One of the places we visited while in Cebu was a small boxing gym in Mandaue City. The gym is run by Brix Flores a well-known boxer in the area and an extremely welcoming and humble man. Brix won the Bronze medal at the 1986 Asian Games in Seoul and since retiring he has been running the Flores Gym to train other fighters. I was introduced to Brix earlier in the year when I went with Karl Grobl and some of his participants during his Philippine Photo Tour. You can see more photos from the gym when Karl went there on first visit over at his blog. Boxing is an extremely popular sport here especially now with young kids being able to look up to role models such as Manny Pacquiao. Flores Gym is a great place to take photos because it’s much more raw than the newer more modern gyms that are starting to appear at shopping centers and malls around town.

Boxers training at Flores Boxing Gym
Boxers training at the Flores Boxing Gym in Mandaue City, Cebu.
Boxing Gym
Professional boxers working out before a sparring session starts at Flores Boxing Gym. A few of these men had upcoming fights they were preparing for. Brix told me his youngest student is 10 years old, but most athletes at his gym are making a living with boxing.

After leaving Cebu we headed north with hopes of getting straight to the provinces of Kalinga and Ifugao in Luzon. However, you never know how weather will fit in and on this trip a typhoon delayed our travel north. We ended up staying two days in Manila exploring the streets, markets, churches and eventually a cock fight. I am not that familiar with places to photograph in Manila, but we manged to find some interesting locations and made the best of our time there.

Cock Fight Manila
Men making bets at a cock fighting arena in Manila. I have been to a number of different cock fights throughout the country, but never have I had to pay a 1000 peso entrance fee ($23). This arena was by far the nicest one I have ever been in with bets being made into the millions for a single fight. Fully air-conditioned, comfortable padded seats and a full range of luxury cars in the parking lot. It wasn’t the typical provincial cock fight I am used to but then again a cock fight is still a cock fight.
Baclaran Church Manila
A woman making a sign of the cross while passing by an entrance to Baclaran Church, Manila.

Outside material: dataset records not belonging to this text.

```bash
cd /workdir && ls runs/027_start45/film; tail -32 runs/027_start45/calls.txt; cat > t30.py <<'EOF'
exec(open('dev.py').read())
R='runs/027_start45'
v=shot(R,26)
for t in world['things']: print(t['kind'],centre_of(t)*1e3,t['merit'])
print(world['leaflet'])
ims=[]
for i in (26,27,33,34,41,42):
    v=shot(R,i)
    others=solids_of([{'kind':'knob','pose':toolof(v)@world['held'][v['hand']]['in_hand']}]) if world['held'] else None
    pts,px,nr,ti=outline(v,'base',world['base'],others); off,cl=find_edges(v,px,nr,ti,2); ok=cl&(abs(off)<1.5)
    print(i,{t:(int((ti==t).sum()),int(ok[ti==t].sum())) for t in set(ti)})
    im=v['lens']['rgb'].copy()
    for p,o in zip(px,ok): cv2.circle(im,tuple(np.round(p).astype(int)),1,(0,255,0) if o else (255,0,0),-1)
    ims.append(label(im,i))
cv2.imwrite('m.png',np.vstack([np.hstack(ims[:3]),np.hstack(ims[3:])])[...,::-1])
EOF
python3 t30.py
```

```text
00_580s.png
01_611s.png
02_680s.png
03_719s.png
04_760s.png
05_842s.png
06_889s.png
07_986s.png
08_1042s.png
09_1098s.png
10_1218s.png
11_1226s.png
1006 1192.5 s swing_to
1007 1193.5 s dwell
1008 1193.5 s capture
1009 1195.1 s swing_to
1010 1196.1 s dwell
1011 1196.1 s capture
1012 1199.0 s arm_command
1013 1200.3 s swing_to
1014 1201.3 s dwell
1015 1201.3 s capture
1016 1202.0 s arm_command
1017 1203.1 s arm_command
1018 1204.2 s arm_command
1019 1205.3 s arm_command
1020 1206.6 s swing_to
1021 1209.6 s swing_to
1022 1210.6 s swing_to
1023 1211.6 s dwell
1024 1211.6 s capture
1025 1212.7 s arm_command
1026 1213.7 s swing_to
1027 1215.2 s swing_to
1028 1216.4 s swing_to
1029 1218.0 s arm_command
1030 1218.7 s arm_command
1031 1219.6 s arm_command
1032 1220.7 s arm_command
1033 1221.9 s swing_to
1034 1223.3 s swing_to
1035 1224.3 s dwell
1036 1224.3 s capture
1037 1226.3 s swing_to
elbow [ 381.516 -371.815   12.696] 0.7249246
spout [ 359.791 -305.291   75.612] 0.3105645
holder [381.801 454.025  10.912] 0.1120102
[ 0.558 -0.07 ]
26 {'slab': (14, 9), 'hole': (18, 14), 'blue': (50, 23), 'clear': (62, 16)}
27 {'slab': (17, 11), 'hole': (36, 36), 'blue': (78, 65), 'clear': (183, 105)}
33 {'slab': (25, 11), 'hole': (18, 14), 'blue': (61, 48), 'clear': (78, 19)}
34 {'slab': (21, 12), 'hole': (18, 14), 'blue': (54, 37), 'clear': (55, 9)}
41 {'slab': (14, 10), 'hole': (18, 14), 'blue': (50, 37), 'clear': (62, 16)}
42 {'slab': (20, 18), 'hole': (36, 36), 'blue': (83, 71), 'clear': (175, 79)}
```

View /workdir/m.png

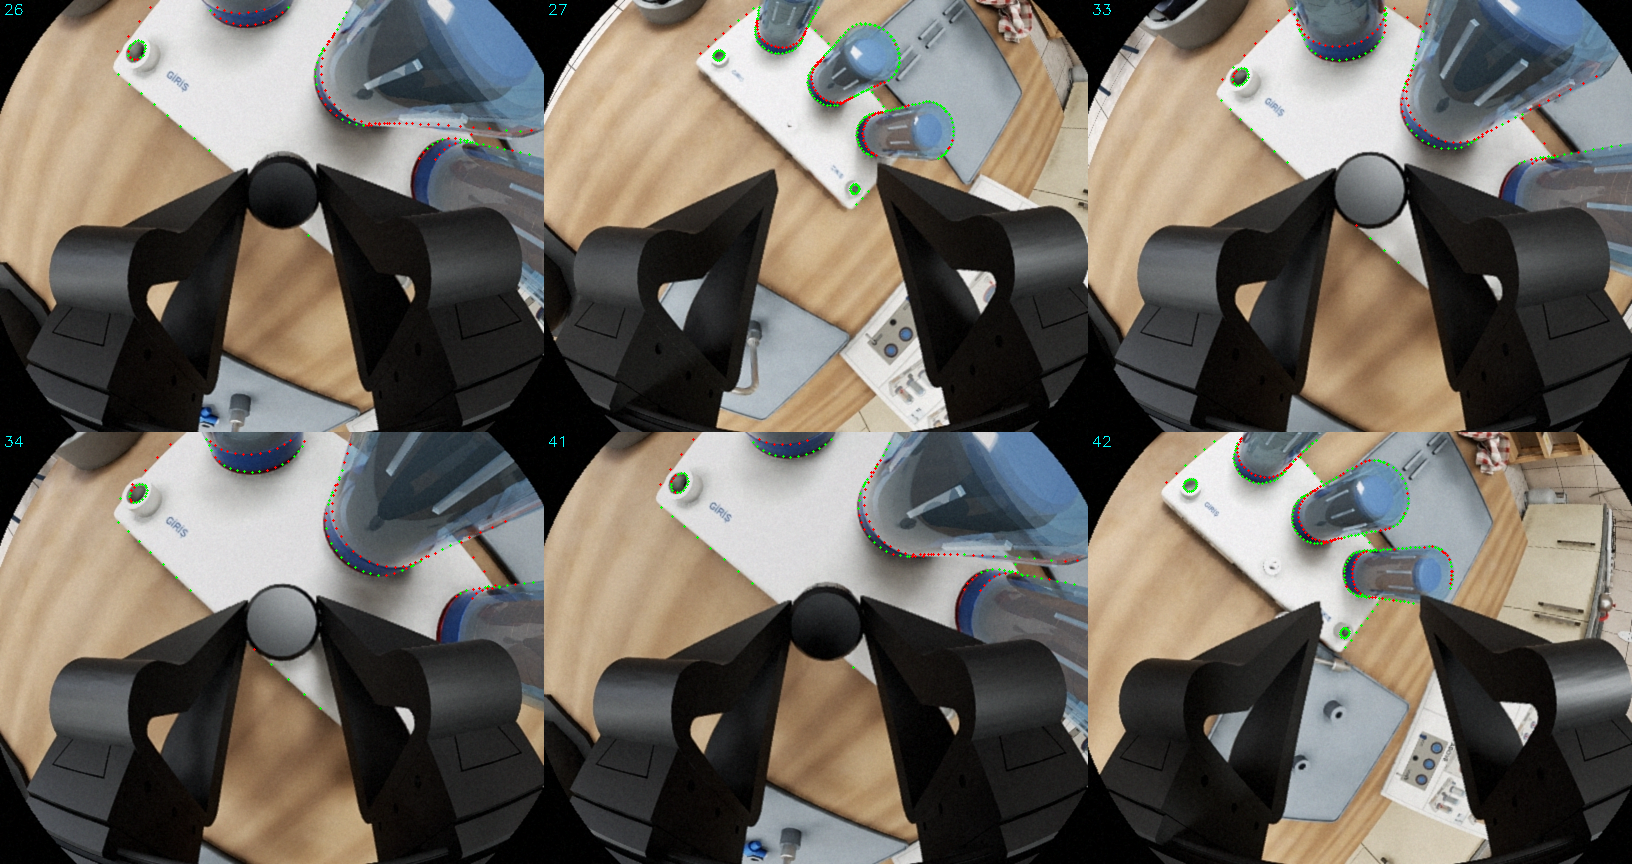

We did eventually make it to Kalinga and just in time to witness a ritual that doesn’t happen too often. The ritual is what they call a pusipus and it is basically a celebration for the end of life. When an elderly person gets sick and is close to passing away this ritual is held to honor the person before they die. It’s a good reason to celebrate a well lived life. Not every person can afford a pusipus ritual however, because in tradition one must feed all their guests with a carabao meat. This particular pusipus used two carabaos which cost roughly 35,000 pesos each, something too costly for many. After the ritual, we spent some time in and around the town of Lubuagan visiting with people and getting to know more about Kalinga life.

Jeepney passing through Cordilleras
Children running after a passing jeep in the town of Lubuagan, Kalinga.
Kalinga woman feeding pig
A Kalinga woman in Lubuagan feeding her pig. Pigs are abundant in this region of the Cordilleras and are commonly used for different rituals. I met this same lady during my last visit earlier in the year while taking photos of traditional loom weaving. It was very nice to see her again.
Criminal Pig
A criminal pig. This is the label given to misbehaved pigs in the area and the triangle neck piece prevents them from getting into unwanted places.
Carabao meat for a pusipus ritual
Carabao (water buffalo) meat being prepared for a pusipus ritual – a celebration for the end of life. There were two carabao’s killed for this ritual feeding much of the community and bringing gratitude to the woman the ritual was honoring.

Our last stop in Kalinga was a visit to Buscalan, the place known for its old tattooed women and Fang-od the last traditional tattoo artist. I was there not too many months ago and it was very warming to know that many of the women remembered me, even my name. This was partly because I had bought them all pancakes the last time I was there and they remembered that and all the jokes we had made. Unfortunately, there were no pancakes this time but it was really nice to see familiar faces again.

Kalinga tattooed woman
A woman from Buscalan showing us her tattoos, Kalinga.
Fang-od feeding pigs
Fang-od, the master tattoo artist, doing some everyday tasks around her place.
Inside a Buscalan home
Everyday life inside a Buscalan home. A man working on a small basket, a woman preparing food and someone taking care of a child.
Portrait Kalinga
Portrait of a Butbut Kalinga tattooed woman.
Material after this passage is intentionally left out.